I don't really agree. For me I put on the weight very quickly due to medication. So I went from skinny and really attractive and getting a lot of male attention to being huge and becoming as I described above - invisible. I was dressing the same and my attitude didn't change. Even now I dress really well and wear makeup everyday.

AlmostMe 04-02-2013 06:00 AM

I don't have a problem with this when it comes to dating, etc. I might not like it - but men are programmed to look out for waist-hip ratio and fitness for procreation. Women, too look out for fitness in potential mates.

What I can't stand is that invisibility factor when it comes to professional situations.

But there definitely is something as well about presenting yourself with confidence.

Candeka 04-02-2013 06:46 AM

I do not think it has anything to do with mens true colors when noticing smaller women vs bigger women. I know I notice men far more often if they are between 180-220. Any bigger/lower than that (average height being 6'0) I tend not to notice them as its only natural. It's not because I am some shallow person, its just what I am programmed to find attractive. Just like I am far more likely to notice a dark haired man compared to a blonde haired man.

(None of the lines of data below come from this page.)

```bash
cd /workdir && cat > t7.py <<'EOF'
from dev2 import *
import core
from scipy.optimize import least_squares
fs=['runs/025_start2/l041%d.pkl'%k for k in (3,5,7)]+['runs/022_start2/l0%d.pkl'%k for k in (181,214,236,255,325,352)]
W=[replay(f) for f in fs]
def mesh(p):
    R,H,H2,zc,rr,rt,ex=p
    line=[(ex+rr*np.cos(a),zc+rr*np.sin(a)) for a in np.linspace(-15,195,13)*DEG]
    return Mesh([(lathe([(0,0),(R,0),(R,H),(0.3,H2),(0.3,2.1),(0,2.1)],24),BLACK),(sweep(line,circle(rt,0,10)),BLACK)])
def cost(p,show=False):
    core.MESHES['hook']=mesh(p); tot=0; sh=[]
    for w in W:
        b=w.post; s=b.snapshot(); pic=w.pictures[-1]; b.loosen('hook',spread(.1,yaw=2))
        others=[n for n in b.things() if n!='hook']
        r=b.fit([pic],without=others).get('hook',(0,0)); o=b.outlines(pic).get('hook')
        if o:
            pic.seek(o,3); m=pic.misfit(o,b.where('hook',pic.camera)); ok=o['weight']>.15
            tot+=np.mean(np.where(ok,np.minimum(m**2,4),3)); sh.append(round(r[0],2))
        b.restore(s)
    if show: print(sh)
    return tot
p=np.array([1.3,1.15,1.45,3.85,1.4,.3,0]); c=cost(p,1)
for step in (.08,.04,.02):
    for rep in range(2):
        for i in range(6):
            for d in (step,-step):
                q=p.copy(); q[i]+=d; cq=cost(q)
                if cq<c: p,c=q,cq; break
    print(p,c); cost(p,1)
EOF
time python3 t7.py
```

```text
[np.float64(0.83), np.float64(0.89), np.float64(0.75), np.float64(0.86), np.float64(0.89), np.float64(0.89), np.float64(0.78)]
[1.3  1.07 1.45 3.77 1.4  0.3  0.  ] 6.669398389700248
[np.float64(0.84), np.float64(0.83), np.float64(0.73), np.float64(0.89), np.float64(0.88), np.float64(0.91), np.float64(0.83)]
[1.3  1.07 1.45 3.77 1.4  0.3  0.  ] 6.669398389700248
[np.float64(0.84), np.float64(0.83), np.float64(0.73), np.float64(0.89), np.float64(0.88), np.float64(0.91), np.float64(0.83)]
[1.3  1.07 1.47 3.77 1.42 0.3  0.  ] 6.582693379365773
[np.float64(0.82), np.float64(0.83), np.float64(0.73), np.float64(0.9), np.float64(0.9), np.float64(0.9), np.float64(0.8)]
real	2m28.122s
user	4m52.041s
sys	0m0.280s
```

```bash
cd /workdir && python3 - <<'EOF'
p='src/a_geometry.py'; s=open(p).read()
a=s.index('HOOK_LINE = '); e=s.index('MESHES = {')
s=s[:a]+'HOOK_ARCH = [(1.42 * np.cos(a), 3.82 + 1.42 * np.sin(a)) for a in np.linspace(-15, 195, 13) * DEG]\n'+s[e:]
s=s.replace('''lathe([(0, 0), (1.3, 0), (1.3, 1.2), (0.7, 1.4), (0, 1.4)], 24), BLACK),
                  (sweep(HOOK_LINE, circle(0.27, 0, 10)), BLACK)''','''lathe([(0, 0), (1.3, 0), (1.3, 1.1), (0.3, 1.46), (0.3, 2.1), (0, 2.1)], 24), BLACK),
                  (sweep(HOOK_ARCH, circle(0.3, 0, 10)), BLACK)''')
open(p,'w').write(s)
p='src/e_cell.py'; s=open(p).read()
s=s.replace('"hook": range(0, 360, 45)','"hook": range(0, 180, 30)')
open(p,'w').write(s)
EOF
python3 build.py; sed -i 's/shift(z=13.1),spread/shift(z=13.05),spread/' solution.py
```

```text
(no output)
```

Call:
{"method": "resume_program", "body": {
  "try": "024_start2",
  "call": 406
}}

When people are meeting for the first time in a dating sense, not a professional way, it is all about physical attraction. You start with the physical attraction and develop the personal attraction later. It's just how it routinely works. You don't go to the person you personally find the ugliest in the room and spend 2 hours getting to know them for the sack of their "inner beauty might be better". You naturally go towards someone you find physically attractive.

As said though, it a professional setting, its horrible to not notice anyone just because they are big/small/ugly. That type of "radar" should be turned off in a professional setting.

IanG 04-02-2013 07:24 AM

It's the same issue for fat guys and women and, yes, even in professional situations too.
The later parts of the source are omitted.